“The human family is in a difficult situation,” says Desmond Berghofer. Desmond is the grandfather of 12 grandchildren, a contributor on BoomerWarrior and a long-distance friend. We have corresponded by email and spoken by phone but regrettably we have never met face-to-face.
Following my recent somewhat controversial article — The Climate Irony is Inescapable in Fort McMurray — Desmond shared his thoughts and observations on the tragedy of this “city built in the boreal forest.”
Human Family in a Difficult Situation
In his email message to me, Desmond uses the term “human family” to describe humanity. As members of a global community, most of us care about the same things — family, food and water, shelter, kindness, love, respect and compassion. The following collage shows residents of Fort McMurray caring for their children and helping one another during the ongoing crisis. A family pet has survived and now waits for help while a fireman continues his work to bring the blaze under control. These scenes can be found anywhere where the “human family” struggles to adapt to extreme weather occurrences.
Photo credits: Edmonton Journal video report, Twitter @RachelNotley, Steve Dale
I have just read your latest newsletter and want to offer a few thoughts about the tragedy of Fort McMurray.
I think climate activists have to be careful in linking what happened in Fort McMurray to climate change and oil production.
Fort McMurray is a city built in the boreal forest. True, it is there because of Alberta’s decision to exploit the deposits of oil sands in that area, but its burning is more related to the danger of putting human habitation in a forest, irrespective of whether there is any oil around or whether the climate is changing.
In recent years there have been similar instances of destruction of human settlements in forests in Alberta and BC. It should also be noted that fires have ravaged human settlements in the boreal forest many times over the past century. It is not a new phenomenon, but the scale of the Fort McMurray evacuation is what makes this latest fire memorable.

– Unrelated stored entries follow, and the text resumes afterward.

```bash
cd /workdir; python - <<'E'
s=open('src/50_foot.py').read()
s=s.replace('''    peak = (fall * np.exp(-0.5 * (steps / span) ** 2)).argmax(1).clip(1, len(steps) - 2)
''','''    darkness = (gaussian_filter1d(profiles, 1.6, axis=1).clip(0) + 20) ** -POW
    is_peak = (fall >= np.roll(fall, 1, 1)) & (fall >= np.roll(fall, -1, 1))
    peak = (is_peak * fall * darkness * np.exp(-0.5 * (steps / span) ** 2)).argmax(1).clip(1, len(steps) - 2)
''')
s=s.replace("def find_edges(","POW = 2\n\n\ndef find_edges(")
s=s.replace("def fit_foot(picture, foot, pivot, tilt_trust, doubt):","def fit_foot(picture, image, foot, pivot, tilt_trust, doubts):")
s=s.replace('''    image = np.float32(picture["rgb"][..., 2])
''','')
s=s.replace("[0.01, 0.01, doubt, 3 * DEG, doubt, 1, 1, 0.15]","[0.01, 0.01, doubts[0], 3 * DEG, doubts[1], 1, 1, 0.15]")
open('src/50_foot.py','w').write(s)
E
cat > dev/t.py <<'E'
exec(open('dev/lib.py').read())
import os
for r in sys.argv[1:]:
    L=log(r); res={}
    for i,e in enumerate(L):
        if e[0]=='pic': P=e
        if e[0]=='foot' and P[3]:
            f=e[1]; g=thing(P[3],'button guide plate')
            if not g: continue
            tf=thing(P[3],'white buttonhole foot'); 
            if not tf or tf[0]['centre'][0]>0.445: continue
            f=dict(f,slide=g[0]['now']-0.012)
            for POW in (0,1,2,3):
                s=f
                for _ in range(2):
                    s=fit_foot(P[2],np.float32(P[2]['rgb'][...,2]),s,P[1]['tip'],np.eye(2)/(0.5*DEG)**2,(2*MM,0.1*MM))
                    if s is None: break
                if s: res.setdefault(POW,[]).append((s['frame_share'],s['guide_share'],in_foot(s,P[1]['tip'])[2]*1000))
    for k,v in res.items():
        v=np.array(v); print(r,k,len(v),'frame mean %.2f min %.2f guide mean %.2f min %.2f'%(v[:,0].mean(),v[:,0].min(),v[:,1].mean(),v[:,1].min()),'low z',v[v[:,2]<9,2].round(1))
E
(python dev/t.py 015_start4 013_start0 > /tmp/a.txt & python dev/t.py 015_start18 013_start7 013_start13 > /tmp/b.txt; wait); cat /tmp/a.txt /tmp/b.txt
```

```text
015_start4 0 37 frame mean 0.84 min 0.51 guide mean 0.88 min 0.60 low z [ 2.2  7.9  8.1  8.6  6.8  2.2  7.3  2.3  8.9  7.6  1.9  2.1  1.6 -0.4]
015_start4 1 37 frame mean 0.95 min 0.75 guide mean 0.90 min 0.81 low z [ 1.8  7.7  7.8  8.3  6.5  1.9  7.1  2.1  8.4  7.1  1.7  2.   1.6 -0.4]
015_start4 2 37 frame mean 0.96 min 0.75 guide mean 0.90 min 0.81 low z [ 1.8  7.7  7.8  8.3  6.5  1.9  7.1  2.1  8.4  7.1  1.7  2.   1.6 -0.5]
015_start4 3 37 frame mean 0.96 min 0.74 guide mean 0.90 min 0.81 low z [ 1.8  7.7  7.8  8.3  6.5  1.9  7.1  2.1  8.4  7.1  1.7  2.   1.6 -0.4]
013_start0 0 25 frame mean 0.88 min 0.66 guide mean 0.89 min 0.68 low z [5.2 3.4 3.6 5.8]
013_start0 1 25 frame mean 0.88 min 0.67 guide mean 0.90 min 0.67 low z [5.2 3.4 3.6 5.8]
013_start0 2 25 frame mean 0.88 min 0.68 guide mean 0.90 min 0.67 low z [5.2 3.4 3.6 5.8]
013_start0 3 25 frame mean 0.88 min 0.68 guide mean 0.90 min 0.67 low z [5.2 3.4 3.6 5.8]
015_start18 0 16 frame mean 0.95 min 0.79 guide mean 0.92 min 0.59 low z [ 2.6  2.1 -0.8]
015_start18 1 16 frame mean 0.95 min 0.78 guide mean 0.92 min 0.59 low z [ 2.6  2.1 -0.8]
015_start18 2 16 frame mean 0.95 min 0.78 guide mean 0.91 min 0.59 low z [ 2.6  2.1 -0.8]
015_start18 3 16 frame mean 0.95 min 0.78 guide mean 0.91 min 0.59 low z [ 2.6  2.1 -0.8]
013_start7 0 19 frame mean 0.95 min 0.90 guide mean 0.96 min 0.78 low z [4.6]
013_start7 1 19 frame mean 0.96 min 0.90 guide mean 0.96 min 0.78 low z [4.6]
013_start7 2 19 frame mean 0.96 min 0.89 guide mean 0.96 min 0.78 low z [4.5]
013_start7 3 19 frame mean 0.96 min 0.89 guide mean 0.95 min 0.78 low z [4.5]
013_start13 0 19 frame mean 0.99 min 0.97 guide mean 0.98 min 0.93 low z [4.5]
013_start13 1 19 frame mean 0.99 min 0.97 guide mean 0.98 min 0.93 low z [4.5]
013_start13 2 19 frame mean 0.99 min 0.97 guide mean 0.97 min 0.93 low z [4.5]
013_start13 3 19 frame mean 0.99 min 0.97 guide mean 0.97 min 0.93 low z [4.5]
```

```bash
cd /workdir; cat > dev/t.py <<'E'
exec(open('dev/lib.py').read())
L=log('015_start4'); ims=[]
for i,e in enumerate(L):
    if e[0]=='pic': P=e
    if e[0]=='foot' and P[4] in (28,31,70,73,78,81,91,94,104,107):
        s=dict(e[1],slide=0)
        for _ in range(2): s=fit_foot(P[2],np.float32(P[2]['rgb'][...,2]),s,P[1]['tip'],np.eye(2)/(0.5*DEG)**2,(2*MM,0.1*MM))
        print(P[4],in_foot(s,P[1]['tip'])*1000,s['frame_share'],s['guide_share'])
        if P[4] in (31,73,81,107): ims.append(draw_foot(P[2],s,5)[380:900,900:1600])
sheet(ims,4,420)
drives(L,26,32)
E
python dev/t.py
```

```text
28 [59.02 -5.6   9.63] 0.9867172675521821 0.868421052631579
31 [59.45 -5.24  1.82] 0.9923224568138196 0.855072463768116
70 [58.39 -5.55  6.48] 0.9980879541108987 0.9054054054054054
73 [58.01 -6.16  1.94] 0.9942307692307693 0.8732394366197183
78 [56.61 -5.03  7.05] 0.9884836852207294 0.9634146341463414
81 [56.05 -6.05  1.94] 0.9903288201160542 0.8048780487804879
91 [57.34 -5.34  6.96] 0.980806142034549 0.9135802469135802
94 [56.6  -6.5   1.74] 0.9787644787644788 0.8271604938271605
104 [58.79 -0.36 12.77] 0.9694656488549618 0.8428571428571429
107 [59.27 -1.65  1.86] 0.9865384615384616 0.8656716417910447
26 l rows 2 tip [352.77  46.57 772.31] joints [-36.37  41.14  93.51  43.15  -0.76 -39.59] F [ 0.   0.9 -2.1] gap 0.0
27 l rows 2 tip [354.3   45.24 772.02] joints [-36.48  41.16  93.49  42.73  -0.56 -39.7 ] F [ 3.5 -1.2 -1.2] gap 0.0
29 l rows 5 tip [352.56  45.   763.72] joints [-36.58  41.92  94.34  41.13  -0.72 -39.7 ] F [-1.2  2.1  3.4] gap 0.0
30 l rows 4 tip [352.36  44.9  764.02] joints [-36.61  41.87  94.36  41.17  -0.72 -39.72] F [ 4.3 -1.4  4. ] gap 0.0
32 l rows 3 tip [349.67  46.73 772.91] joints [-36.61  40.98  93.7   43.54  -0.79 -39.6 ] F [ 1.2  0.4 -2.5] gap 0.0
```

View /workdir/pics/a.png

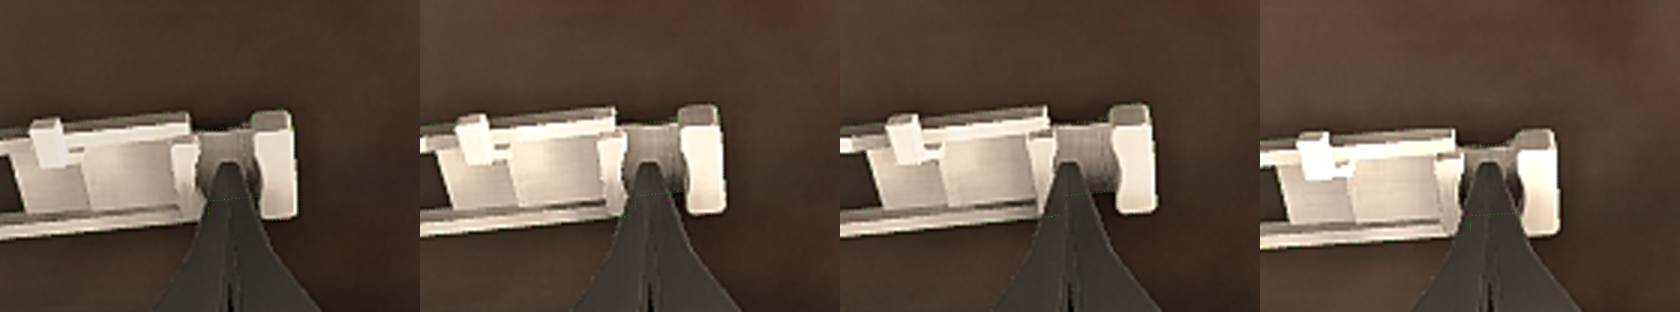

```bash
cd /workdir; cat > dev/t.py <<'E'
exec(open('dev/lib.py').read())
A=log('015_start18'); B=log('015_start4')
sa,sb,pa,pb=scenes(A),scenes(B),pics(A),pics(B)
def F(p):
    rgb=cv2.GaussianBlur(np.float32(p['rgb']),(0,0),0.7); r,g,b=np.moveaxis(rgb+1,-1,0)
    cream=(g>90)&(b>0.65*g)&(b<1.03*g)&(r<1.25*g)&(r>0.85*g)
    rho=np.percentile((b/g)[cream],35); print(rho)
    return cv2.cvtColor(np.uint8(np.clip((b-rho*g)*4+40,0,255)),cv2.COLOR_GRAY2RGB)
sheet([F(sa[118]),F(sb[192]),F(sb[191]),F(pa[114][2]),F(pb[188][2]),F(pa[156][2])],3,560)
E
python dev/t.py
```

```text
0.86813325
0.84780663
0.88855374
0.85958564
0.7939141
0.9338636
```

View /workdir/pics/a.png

Forests need to burn on a regular basis, but when people get involved we try to stop the burning and this causes a buildup of fuel so that when a fire inevitably comes, it is going to burn fiercely. In the Fort McMurray instance the conflagration was intensified by strong winds, and the whole thing overwhelmed whatever systems authorities had in place to cope with such an event.
Photograph courtesy of Twitter
The fact that this event occurred in May, very early for a fire season, is disturbing and is almost certainly related to a warming trend in northern Canada. We already have more than 80 fires burning in northern British Columbia. That is a point worth making, but remembering that people generally feel helpless in the face of such a global change.
Clearly, we are on a trajectory for huge and increasing costs to human economies related to severe weather events. Alberta is likely to become a test case for much of the developed world. Its economy is built largely on oil extraction, and so is depressed, as the world tries to cut back on the use of fossil-based energy. But at the same time Alberta is faced with massive costs from extreme weather events. If we remember Alberta’s contribution to the Canadian economy during the years before we became aware of climate change, we should recognize the need to help Albertans get through the tough times ahead.
Massive Amounts of Empathy and Kindness Needed
This does not mean that we do not continue to argue for a shift to clean energy. Alberta, too, has a lot to contribute to that change. However, it seems more important to raise the mantra that everything is connected to everything else and that we are all in this together, and not to draw apocalyptic conclusions or any thought of karma about the burning of a city at the centre of oil sands extraction.
No matter where we live, human beings are going to be struggling far into the future with the consequences of over building on the landscape, because we have made a lot of mistakes out of ignorance of the consequences. We are going to need massive amounts of empathy and kindness as a global human family. I think that is the message we should be putting out as forcefully as we can.
The most powerful image out of Fort McMurray is that of the folk on the highway who were bringing jerry cans of gasoline to fleeing families stranded because their cars had run out of fuel.
I think the gist of what I am trying to say is that the human family is in a difficult situation and the most important thing we can do is pull together in the face of the struggle. The people of Fort McMurray provided a good example of that. This goes way beyond the climate issue to our overwhelming predisposition to engage in conflictual, wasteful activities, such as the military conflict now going on in the Middle East, and the continuing posturing of national leaders for dominance in trade and the development of armaments.
This is not a time for blame. It is time to stand together and make sure the people are safe and well cared for… Eventually the rebuilding will begin. That includes rebuilding Fort McMurray and ensuring we take the necessary steps to prevent this from happening to any other communities. We need to figure out how can we adapt our communities to deal with the risk of fires and we need to take action to reduce the risk of climate change. This is part of the rebuilding process and this is the responsibility of all Canadians. (Source: Executive Directors at Environmental Groups).